当然,诸家所作多为馆阁考赋,归意“颂圣”乃时文要求,但历代赋作赋论赞美当代,掩压前贤,则是不可忽略的批评传统。他如清赵镛《六义赋居其一赋》纵论赋史,从楚汉迄唐宋,由褒及贬,结果仍在“未若我国家人擅操觚,家工染墨,酌理富言,禀经制式。球钟异器,宫商均叶其音;杼轴殊工,黼黻并耀其色”。

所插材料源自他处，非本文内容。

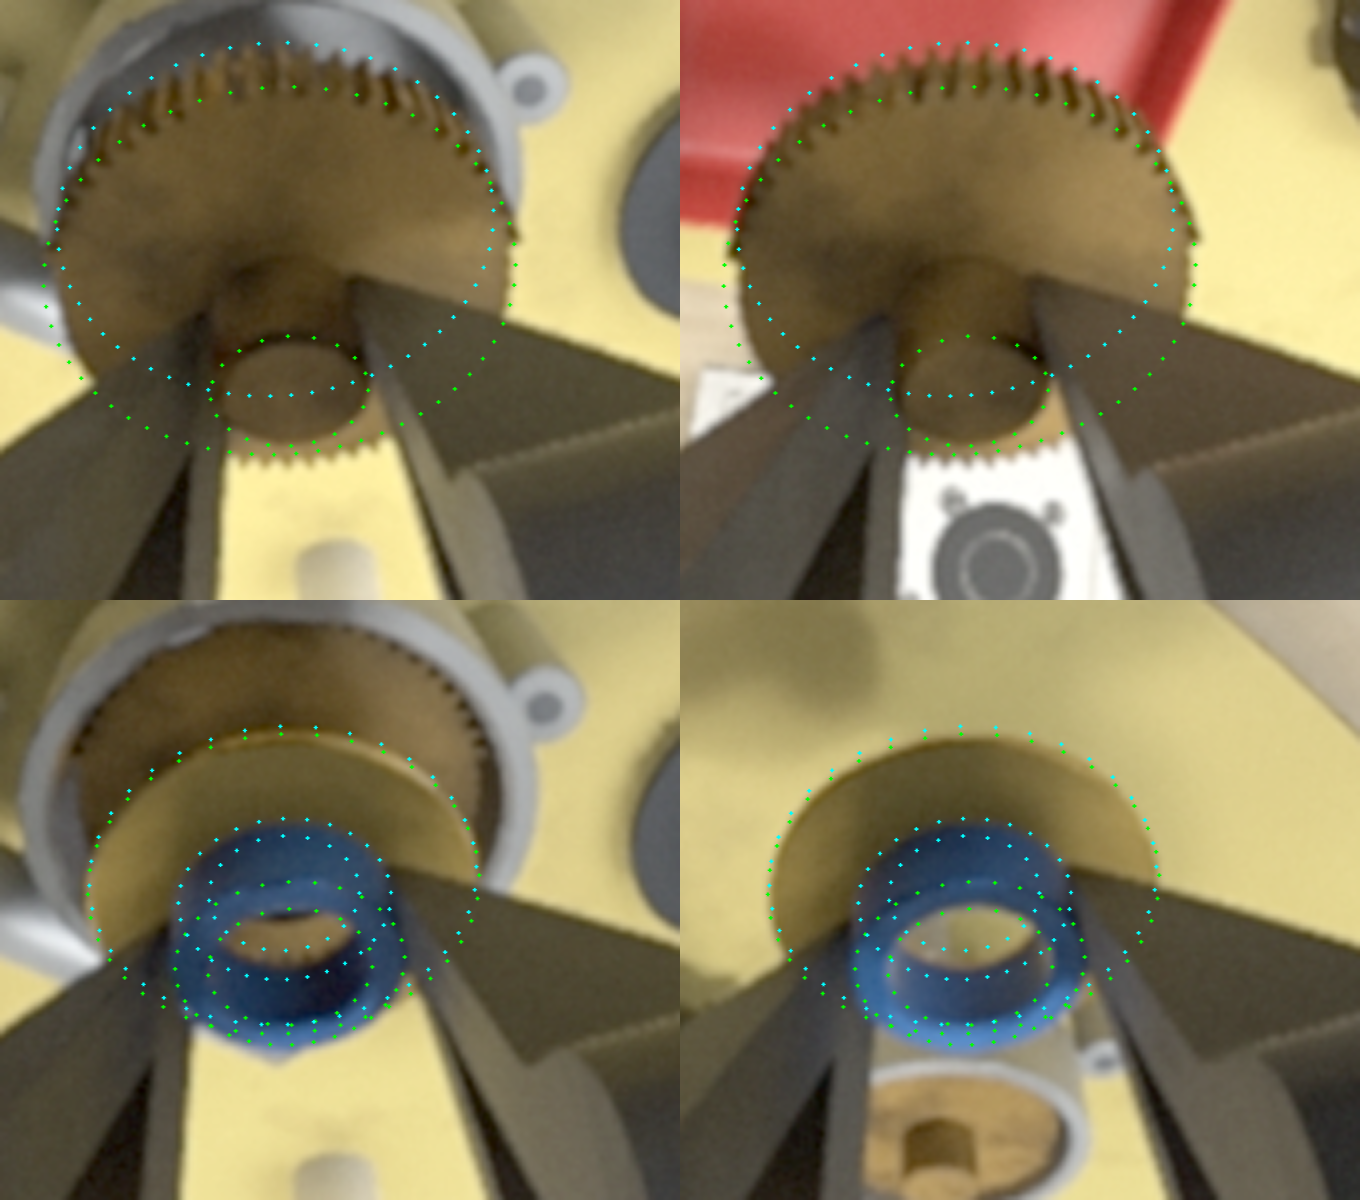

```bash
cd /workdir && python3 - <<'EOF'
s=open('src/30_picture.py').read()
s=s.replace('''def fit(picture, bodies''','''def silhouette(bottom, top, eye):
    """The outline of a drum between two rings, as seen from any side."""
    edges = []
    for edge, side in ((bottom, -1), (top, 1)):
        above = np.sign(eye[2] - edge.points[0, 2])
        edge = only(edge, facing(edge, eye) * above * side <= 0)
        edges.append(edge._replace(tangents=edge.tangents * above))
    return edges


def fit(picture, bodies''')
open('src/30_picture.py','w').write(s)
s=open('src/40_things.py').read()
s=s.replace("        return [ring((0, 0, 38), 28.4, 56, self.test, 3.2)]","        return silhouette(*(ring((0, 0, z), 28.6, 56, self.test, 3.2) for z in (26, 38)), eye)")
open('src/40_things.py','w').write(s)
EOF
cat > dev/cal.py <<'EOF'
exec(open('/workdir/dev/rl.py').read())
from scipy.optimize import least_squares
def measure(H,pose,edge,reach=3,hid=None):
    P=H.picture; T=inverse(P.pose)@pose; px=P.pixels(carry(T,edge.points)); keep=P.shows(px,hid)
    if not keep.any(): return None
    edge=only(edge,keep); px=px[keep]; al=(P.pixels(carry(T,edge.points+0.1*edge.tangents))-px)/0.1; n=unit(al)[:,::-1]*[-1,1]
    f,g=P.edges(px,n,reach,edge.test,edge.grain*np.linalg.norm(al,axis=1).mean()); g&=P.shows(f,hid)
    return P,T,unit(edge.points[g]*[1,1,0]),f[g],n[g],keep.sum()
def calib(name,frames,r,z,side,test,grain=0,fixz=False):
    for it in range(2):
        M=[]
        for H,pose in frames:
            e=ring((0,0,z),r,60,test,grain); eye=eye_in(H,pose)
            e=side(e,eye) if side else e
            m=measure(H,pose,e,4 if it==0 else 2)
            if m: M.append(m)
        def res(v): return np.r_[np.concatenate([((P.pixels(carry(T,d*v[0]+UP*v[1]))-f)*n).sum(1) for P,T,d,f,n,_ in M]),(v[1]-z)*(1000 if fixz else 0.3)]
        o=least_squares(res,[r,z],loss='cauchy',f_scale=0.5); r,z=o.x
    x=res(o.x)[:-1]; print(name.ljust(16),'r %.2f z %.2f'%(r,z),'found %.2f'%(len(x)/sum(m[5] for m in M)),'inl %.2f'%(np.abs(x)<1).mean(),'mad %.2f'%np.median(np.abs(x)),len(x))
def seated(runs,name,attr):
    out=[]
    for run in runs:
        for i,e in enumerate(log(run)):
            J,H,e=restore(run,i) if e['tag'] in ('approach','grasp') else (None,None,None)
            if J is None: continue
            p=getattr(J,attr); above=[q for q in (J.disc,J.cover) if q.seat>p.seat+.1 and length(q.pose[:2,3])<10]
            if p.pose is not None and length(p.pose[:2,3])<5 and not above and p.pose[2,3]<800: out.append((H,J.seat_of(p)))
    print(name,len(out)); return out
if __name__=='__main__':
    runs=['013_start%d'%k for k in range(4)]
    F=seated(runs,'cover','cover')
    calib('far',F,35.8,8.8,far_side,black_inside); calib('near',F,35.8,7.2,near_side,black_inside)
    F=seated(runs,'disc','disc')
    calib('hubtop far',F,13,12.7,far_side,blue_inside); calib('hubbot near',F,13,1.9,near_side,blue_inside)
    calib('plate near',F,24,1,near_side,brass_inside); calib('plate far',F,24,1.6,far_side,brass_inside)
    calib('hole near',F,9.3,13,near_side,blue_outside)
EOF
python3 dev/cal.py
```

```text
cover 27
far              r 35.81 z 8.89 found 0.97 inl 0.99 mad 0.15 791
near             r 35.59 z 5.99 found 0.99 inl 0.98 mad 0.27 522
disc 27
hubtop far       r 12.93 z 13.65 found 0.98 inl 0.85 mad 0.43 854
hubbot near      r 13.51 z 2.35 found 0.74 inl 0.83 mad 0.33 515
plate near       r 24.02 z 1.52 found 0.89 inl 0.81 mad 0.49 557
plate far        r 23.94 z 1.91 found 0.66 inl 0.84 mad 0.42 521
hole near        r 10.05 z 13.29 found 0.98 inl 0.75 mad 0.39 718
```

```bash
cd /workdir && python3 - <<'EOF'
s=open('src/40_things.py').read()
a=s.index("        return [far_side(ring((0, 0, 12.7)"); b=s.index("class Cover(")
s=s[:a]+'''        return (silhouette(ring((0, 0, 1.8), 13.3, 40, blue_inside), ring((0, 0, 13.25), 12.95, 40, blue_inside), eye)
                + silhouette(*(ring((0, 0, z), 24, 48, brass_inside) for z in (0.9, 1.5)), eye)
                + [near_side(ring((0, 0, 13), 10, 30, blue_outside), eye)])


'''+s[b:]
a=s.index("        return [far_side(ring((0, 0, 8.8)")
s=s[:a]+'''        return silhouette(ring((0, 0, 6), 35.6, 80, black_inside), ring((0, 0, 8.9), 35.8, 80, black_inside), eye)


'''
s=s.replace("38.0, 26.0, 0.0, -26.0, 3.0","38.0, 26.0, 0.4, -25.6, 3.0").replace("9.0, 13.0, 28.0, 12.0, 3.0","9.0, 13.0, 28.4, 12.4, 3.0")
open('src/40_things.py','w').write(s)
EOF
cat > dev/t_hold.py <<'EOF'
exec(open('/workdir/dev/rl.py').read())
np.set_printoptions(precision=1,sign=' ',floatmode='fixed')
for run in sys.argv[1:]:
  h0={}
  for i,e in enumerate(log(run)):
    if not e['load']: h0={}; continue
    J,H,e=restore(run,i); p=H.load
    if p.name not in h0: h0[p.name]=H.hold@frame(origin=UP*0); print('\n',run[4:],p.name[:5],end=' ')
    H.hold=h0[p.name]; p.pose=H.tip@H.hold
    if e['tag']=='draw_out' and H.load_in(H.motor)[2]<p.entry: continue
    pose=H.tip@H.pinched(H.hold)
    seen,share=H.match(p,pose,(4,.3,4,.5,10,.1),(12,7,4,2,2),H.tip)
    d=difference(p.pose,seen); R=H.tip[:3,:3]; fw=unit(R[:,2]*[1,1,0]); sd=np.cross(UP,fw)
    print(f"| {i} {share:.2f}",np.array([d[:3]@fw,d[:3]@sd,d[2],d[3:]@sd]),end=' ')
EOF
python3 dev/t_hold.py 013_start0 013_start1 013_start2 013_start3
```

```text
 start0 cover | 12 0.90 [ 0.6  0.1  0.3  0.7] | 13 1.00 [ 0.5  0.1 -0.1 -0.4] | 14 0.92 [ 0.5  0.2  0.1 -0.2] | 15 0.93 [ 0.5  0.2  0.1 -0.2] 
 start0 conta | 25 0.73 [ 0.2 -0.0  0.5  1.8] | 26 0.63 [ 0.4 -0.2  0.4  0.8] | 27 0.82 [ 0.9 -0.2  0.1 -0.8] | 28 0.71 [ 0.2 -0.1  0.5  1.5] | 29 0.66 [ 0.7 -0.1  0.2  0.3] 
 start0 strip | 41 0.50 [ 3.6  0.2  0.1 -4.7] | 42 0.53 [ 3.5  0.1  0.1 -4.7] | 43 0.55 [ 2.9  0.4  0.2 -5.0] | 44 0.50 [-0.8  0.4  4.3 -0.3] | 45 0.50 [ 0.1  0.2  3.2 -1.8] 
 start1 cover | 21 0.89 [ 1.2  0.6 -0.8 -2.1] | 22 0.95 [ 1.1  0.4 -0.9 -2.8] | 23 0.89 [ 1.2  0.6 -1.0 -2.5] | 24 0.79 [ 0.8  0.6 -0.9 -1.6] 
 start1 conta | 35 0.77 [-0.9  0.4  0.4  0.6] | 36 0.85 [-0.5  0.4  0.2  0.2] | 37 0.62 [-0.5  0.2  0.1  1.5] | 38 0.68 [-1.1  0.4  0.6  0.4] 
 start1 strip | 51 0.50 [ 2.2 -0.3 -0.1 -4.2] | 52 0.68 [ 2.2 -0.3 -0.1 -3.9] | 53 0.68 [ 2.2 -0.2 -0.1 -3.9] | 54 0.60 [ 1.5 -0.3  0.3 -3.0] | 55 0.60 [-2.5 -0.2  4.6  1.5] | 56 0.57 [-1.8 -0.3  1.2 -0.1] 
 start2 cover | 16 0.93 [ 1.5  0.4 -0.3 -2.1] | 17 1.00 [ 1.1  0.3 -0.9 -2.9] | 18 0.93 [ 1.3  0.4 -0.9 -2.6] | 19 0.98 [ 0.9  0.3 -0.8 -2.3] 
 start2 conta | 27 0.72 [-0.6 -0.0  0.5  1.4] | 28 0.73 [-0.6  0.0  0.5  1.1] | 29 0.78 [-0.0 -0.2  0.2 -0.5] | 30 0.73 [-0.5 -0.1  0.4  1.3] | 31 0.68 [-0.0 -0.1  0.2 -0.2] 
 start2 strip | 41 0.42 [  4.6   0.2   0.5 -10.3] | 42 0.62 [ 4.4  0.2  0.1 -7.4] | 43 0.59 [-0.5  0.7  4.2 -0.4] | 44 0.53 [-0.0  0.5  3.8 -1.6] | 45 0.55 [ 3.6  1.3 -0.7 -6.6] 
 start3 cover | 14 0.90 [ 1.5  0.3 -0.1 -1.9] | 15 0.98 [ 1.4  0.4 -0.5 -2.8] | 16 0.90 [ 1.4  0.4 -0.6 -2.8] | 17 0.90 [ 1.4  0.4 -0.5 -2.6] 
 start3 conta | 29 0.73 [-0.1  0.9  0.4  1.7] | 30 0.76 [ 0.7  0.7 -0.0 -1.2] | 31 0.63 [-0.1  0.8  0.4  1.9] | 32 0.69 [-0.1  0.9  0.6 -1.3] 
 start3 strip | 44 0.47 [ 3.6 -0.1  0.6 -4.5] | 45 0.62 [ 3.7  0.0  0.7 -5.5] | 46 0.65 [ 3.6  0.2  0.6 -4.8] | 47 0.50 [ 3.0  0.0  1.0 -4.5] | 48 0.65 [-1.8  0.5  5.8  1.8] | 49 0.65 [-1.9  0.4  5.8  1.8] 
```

此外,论文赋创作尚有一值得注意的现象,即多为骈、律体,其著名者如陆机《文赋》、章学诚《言公下》等皆骈体,而唐以后论文赋(特别是论赋赋)则多为律体。比如在唐代的论文赋中,李益《诗有六义赋》以“风雅比兴自家成国”为韵,白居易《赋赋》以“赋有古诗之风”为韵,王起《掷地金声赋》以“辞赋高亮可振金声”为韵,封希颜《六艺赋》以“移风易俗安上理人”为韵等,皆依官韵,为科试律赋正格。清代同题《赋赋》与《六义赋居一赋》亦多属律体,如李宗瀚《赋赋》以“赋非一体古诗之流”为韵,杨际春《赋赋》以“赋者古诗之流”为韵,赵镛《六义赋居一赋》以“诗人之赋丽以则”为韵,李执中《刘彦和文心雕龙赋》以题为韵,沈叔埏《文心雕龙赋》以“言立文明自然之道”为韵,韵数不同,其体则一。这种以特别注重音声与修辞的骈、律美文展示文学批评思想,不仅在形式上能够增加阅读与接受的审美感受,而且在内容方面也因其韵律与气势拓展了理论的空间。